As a marriage/couples counselor I see a wide range of relationship problems–from the minor issues we all struggle with to major marital/relationship issues that are pulling a couple apart. While some couples are so incompatible it’s unlikely their marriage or relationship will survive, many of the couples I work with are simply the victims of unhealthy relationship habits.
An unhealthy relationship habit is anything that can cause you and your partner to grow apart. While there are many things that can lead to an unhealthy relationship habit (e.g. the impact of stress, repeating problematic relationship patterns from your past), it’s important to develop a conscious plan to overcome these habits.
Here are a couple of suggestions to get you moving in the right direction.

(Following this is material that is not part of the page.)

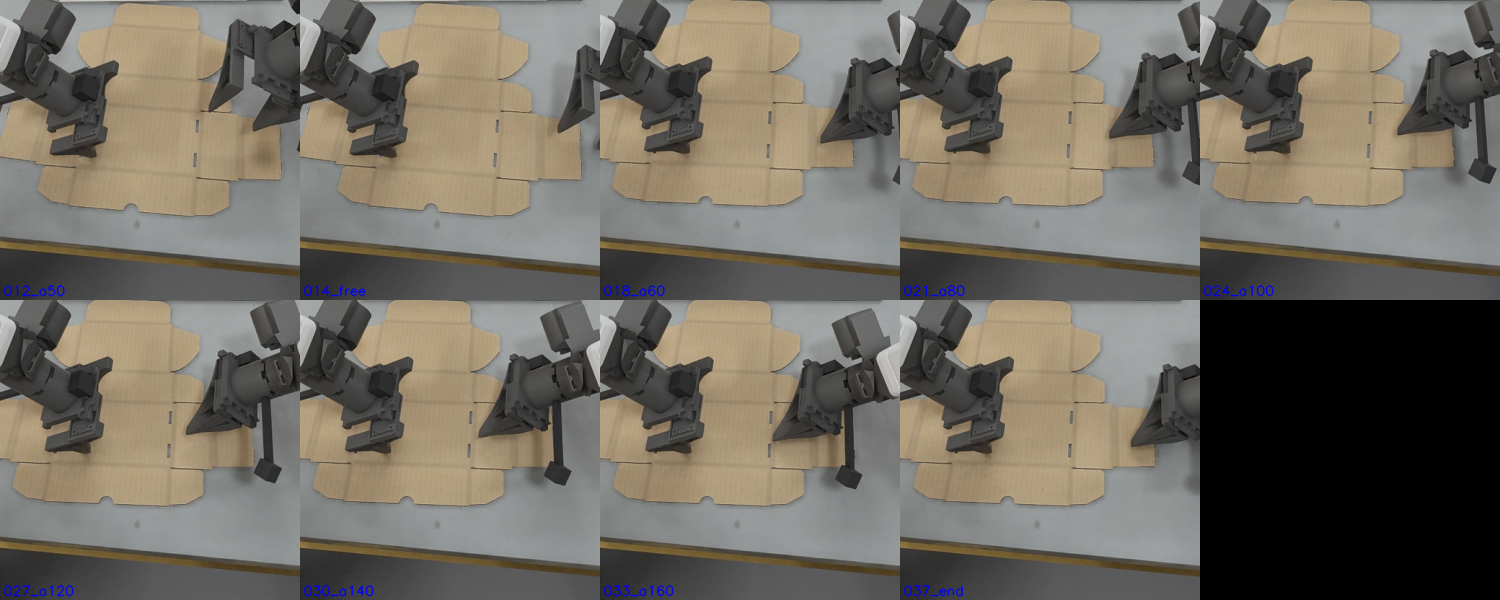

Relationship Help: Steps to Developing Healthy Relationship Habits
1) Schedule “protected” time with your spouse/partner. During that time make it off-limits to discuss any topic that is taxing your marriage or relationship. Avoid the tendency to cancel these meetings when life’s pressures mount. Your relationship is probably one of your life’s top priorities—be sure to treat it that way.
2) Create a list of topics you need to avoid during this time. Review each other’s list and come to an agreement about which issues to steer clear of—remember, this protected time is designed to feed and nurture your relationship, not tax your relationship by having problem-focused discussions.
3) Have “what’s-working-for-me” conversations—in other words, focus on what works in your relationship. Let the question, “What do I love and admire about my spouse or partner?” guide you. Reminisce about the fun times and make a plan to reintroduce some of these enjoyable activities into your life.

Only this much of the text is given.